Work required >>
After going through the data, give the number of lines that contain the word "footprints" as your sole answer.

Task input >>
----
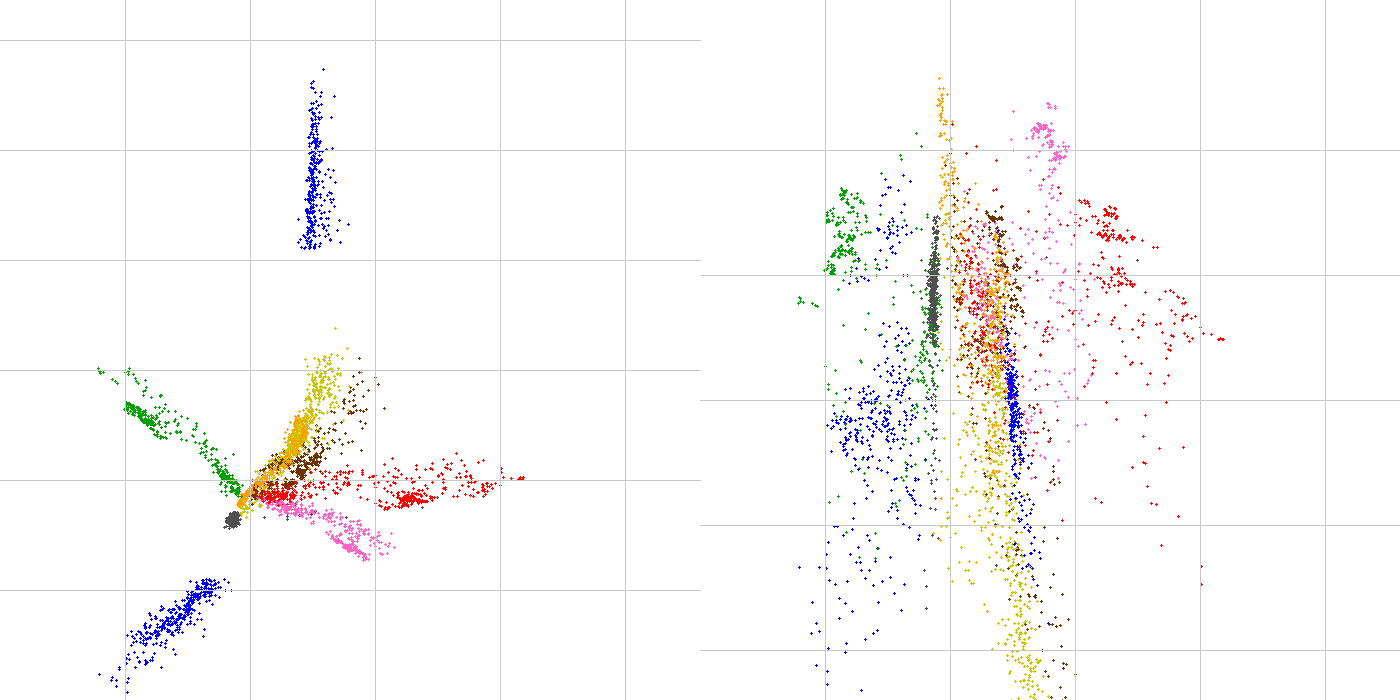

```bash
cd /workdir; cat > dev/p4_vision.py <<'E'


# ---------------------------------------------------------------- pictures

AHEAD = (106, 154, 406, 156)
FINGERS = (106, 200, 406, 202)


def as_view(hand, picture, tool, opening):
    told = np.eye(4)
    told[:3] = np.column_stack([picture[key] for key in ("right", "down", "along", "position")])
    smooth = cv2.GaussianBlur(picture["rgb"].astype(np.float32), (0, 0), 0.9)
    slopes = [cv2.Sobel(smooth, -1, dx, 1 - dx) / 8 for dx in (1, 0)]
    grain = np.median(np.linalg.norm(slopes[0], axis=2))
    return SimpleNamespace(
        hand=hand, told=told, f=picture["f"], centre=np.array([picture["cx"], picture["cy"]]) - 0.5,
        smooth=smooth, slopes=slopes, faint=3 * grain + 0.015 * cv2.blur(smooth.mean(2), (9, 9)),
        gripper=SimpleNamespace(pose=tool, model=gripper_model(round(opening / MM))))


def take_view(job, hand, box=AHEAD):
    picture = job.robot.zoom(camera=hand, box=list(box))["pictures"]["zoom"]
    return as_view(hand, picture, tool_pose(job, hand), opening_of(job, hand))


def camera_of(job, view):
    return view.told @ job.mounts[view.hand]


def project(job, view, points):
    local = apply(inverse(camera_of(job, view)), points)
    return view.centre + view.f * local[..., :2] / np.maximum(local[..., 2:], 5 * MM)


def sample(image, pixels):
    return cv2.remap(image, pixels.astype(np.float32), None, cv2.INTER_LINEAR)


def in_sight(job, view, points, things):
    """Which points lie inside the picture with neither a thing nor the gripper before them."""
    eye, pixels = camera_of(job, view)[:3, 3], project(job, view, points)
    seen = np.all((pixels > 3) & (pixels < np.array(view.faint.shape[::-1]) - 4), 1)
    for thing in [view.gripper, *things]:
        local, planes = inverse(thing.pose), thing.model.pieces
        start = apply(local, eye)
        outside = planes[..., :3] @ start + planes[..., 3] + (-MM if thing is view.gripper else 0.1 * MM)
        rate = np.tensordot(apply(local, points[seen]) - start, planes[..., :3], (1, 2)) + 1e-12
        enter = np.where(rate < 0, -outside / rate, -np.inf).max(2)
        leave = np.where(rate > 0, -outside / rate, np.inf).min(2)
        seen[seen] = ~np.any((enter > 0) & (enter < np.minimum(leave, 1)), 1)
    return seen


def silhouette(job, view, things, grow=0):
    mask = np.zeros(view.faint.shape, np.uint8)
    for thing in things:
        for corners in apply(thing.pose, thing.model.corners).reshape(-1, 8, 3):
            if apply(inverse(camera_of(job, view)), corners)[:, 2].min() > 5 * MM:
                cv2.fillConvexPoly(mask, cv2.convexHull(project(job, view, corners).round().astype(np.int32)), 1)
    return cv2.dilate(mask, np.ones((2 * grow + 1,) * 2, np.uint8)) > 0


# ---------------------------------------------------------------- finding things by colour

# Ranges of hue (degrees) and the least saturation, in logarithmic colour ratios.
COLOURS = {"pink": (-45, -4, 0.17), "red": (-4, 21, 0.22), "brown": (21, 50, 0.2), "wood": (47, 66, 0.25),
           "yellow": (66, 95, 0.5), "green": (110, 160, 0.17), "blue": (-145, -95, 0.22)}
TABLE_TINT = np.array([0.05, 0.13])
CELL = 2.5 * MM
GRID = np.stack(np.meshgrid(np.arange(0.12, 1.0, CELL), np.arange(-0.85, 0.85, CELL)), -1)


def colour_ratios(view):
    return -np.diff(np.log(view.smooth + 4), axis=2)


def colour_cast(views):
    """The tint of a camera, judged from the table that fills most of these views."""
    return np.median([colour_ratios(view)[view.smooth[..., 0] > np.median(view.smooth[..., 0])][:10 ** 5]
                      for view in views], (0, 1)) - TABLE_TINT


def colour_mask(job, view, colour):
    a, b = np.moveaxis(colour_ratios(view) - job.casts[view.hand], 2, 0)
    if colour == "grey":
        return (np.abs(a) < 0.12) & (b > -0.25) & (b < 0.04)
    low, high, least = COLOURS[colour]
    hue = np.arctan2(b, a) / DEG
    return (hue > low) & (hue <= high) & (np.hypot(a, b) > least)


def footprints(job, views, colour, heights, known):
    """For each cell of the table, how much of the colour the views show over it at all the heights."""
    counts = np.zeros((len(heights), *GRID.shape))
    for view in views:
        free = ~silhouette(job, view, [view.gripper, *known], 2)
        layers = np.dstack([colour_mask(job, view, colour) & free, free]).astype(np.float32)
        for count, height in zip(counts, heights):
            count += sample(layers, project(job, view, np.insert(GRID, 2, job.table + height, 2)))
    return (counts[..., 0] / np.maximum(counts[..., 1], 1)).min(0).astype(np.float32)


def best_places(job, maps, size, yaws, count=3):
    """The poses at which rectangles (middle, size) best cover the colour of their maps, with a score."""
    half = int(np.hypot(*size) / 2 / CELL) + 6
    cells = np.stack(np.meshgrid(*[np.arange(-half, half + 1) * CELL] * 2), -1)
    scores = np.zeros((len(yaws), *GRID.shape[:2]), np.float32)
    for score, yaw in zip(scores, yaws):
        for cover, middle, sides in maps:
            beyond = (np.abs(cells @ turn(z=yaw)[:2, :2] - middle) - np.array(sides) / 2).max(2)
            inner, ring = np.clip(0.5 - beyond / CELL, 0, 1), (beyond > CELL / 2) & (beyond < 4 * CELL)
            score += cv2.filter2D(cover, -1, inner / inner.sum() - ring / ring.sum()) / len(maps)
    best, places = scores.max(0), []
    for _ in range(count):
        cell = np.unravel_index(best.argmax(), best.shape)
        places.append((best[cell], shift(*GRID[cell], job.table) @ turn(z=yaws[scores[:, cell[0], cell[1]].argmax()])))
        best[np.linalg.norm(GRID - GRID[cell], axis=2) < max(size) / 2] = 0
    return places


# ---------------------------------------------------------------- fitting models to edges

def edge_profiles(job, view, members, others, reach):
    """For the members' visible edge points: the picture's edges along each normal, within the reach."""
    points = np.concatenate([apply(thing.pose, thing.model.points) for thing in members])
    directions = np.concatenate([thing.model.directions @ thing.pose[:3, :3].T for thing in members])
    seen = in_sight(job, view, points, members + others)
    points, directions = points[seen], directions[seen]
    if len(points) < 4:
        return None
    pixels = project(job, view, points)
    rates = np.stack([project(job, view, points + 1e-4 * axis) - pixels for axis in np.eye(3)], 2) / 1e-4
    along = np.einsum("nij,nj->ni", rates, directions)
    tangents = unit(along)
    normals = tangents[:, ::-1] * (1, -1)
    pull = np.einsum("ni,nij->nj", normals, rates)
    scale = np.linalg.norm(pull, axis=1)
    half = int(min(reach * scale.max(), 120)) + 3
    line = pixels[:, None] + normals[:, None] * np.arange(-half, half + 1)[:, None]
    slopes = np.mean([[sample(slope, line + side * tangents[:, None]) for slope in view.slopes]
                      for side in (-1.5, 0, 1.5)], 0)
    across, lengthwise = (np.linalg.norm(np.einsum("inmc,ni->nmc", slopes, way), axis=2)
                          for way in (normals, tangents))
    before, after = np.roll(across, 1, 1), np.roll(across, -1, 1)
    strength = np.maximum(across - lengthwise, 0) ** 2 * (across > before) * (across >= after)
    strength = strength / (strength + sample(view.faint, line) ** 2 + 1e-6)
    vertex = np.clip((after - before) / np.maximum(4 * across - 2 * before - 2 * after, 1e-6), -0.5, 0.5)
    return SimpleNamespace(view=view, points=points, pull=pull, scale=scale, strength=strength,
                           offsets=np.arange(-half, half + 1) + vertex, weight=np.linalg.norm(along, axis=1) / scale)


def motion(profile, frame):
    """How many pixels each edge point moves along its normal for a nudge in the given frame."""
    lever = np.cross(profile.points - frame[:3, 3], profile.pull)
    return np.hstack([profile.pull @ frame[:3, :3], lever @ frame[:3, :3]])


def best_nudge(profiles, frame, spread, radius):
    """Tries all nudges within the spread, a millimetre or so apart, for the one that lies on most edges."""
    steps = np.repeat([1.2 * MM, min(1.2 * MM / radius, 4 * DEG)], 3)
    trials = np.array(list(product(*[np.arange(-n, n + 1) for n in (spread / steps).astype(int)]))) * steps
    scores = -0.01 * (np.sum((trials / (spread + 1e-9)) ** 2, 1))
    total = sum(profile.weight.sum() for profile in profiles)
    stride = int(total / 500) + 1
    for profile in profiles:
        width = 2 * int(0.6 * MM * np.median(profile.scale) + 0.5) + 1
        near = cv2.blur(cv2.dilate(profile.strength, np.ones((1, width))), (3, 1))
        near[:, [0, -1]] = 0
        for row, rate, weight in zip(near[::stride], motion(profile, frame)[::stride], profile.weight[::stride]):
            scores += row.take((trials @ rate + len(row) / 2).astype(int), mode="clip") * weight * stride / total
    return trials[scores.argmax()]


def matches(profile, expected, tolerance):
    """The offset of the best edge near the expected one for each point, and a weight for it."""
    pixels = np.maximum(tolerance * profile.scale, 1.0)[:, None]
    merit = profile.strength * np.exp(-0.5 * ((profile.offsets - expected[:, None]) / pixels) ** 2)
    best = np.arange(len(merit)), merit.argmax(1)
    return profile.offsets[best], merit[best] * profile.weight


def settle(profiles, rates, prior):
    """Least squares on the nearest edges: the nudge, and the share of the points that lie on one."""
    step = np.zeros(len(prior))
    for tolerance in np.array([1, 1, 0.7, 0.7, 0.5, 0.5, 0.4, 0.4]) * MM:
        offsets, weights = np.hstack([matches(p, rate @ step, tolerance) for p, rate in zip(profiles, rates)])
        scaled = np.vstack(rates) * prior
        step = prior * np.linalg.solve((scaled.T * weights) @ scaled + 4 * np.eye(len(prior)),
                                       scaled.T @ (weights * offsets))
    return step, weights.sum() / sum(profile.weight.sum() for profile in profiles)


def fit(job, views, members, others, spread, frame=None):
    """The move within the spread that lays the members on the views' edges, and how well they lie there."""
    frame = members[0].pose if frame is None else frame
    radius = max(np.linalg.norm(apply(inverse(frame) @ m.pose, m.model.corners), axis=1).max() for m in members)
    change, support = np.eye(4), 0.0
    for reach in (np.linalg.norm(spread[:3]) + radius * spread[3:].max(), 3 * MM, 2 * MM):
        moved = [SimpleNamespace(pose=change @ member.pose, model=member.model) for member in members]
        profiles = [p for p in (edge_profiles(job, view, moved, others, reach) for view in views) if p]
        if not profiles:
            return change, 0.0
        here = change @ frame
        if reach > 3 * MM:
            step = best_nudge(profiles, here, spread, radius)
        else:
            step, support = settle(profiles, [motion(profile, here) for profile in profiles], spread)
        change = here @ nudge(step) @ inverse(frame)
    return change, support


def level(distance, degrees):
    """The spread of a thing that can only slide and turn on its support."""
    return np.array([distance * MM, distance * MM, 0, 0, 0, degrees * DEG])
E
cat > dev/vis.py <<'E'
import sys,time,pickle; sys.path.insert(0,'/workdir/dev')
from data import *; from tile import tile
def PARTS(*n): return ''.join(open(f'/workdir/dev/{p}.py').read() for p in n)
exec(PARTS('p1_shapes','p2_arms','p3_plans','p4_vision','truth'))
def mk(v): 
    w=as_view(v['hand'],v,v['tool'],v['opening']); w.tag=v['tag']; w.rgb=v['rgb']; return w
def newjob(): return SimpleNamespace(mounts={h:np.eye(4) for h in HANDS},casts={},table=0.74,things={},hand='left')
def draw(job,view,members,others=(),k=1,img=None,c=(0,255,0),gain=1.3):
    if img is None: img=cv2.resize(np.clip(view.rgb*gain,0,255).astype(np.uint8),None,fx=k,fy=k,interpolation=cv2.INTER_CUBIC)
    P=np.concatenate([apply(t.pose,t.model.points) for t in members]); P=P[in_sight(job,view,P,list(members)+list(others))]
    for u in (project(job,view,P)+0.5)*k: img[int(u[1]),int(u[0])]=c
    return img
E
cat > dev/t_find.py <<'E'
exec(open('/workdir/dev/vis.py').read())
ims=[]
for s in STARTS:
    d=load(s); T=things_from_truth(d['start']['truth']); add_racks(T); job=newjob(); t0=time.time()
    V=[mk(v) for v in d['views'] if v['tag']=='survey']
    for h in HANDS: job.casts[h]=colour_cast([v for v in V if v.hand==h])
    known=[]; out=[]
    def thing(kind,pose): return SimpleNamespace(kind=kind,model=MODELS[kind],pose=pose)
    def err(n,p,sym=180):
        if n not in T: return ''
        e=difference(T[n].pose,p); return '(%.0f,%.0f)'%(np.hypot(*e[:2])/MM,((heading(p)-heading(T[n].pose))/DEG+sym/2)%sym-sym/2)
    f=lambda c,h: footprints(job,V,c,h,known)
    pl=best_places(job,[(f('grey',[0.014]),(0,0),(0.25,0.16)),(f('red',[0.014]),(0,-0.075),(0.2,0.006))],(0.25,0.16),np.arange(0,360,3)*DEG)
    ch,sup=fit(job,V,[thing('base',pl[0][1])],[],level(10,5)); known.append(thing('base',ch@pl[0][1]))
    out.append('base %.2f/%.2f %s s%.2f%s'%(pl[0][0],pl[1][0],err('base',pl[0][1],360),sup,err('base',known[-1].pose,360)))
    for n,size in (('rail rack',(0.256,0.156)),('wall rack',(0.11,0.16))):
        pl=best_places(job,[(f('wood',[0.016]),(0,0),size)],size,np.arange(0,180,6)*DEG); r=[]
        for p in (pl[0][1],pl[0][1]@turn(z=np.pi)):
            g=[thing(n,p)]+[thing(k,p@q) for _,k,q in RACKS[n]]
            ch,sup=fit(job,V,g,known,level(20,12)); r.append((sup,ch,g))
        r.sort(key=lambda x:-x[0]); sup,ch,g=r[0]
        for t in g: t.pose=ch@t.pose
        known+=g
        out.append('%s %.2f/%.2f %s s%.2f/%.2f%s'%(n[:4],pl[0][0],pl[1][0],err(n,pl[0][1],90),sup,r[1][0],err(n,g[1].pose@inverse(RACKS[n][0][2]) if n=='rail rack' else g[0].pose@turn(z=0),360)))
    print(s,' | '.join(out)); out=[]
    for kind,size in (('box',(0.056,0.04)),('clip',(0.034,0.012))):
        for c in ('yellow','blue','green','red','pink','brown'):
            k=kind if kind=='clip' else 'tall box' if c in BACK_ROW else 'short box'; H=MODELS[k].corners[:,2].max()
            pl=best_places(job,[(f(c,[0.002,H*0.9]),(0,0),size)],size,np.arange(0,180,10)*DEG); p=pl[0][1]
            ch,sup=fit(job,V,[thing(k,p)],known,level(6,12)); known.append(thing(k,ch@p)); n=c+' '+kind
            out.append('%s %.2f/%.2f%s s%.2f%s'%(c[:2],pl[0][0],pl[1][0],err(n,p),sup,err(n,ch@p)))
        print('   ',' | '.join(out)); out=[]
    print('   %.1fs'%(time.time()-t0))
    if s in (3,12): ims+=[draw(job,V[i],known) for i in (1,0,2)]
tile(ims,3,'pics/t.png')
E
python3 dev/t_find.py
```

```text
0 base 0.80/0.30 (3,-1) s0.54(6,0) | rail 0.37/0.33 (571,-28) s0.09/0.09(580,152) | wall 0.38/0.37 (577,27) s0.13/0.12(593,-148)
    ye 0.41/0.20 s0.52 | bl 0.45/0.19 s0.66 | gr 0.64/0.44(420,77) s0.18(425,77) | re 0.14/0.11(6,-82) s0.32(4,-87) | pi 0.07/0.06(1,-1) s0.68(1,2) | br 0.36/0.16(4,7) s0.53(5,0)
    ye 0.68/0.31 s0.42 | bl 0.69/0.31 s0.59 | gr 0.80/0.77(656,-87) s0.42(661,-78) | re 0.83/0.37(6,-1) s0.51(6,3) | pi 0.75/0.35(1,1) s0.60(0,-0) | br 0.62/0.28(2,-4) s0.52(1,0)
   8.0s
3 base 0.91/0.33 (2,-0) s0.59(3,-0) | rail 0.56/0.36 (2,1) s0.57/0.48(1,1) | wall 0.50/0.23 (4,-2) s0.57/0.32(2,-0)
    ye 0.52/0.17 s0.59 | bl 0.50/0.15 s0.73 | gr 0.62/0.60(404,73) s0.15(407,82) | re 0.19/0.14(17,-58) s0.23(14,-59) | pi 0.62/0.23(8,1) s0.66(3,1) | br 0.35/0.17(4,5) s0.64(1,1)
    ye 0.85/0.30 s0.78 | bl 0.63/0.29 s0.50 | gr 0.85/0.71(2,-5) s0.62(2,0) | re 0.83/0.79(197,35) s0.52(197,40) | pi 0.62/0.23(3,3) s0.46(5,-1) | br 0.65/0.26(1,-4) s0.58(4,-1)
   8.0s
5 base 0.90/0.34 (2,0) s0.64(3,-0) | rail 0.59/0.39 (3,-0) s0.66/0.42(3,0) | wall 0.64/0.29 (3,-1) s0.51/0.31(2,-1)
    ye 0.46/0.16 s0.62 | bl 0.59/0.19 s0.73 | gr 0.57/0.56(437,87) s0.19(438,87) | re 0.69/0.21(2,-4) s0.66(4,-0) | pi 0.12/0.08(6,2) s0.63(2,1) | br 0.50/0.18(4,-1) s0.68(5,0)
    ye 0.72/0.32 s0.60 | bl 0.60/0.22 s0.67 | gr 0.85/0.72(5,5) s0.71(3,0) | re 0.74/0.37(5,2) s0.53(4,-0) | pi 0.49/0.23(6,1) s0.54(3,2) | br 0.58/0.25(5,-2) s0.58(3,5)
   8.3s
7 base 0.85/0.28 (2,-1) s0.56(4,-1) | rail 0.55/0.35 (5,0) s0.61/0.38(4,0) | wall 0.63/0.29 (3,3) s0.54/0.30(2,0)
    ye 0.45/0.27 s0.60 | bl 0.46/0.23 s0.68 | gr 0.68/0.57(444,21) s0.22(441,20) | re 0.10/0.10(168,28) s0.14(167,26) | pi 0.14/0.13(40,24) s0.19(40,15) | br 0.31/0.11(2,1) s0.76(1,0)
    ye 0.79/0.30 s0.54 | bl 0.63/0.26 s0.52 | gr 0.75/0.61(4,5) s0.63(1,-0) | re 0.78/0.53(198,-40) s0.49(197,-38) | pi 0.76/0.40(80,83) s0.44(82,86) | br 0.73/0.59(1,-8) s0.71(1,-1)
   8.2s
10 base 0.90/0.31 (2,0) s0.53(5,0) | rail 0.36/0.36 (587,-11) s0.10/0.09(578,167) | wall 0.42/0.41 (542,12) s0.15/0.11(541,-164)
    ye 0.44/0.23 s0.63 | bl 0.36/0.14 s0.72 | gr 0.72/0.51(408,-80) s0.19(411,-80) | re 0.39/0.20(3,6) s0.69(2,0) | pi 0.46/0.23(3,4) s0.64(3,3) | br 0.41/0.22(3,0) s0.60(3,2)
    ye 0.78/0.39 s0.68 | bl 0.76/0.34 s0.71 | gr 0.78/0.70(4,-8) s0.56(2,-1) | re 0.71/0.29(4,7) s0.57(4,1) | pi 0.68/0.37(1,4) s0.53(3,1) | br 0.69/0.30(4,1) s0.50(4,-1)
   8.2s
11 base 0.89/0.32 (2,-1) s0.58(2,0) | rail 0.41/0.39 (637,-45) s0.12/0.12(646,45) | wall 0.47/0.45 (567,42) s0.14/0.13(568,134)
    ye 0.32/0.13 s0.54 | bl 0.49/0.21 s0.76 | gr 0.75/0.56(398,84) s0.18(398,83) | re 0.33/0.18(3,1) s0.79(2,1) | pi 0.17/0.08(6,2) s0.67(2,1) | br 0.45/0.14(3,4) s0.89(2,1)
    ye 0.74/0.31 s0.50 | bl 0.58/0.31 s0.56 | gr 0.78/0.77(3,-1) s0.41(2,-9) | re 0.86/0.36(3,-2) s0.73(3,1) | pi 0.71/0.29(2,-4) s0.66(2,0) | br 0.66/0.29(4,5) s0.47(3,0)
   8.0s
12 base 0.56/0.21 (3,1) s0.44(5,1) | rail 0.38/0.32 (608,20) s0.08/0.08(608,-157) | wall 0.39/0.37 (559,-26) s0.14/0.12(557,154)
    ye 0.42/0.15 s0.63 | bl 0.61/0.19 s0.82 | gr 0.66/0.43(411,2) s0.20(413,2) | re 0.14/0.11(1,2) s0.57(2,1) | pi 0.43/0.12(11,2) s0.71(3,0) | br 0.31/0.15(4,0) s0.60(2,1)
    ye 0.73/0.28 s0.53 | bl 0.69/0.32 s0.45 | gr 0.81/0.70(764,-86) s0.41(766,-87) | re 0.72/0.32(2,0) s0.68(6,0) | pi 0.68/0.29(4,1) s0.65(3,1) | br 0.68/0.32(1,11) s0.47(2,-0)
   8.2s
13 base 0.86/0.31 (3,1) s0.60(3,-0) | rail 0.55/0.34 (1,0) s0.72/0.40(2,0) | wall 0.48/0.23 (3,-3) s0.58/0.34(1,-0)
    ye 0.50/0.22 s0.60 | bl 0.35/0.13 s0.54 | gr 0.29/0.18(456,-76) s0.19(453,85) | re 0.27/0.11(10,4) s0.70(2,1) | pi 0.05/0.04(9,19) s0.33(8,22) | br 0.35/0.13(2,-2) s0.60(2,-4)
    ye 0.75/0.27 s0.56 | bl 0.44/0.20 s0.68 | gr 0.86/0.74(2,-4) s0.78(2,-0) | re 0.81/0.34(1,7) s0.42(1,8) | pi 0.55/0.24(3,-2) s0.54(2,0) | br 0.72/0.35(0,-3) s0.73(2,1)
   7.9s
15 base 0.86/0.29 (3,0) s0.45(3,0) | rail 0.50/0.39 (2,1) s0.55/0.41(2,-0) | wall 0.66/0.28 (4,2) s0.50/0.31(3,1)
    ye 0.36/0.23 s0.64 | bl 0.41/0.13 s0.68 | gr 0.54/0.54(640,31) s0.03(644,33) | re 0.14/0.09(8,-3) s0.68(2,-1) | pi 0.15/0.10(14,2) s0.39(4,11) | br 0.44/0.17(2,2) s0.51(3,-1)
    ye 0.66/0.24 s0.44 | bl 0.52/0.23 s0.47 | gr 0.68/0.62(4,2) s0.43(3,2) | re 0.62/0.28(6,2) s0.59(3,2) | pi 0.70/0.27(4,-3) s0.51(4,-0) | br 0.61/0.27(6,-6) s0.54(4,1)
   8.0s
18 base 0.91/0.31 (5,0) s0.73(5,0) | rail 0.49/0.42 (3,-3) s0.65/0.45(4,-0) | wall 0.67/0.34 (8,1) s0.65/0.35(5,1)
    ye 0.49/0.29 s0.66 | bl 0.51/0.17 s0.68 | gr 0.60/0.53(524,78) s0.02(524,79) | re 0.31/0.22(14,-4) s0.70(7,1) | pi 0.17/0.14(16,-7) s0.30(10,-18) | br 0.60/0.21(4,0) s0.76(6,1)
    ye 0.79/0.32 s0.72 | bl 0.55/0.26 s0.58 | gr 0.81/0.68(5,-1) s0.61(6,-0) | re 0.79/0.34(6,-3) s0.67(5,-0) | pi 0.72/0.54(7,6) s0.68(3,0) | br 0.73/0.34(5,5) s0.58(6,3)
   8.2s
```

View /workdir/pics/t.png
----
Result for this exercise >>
2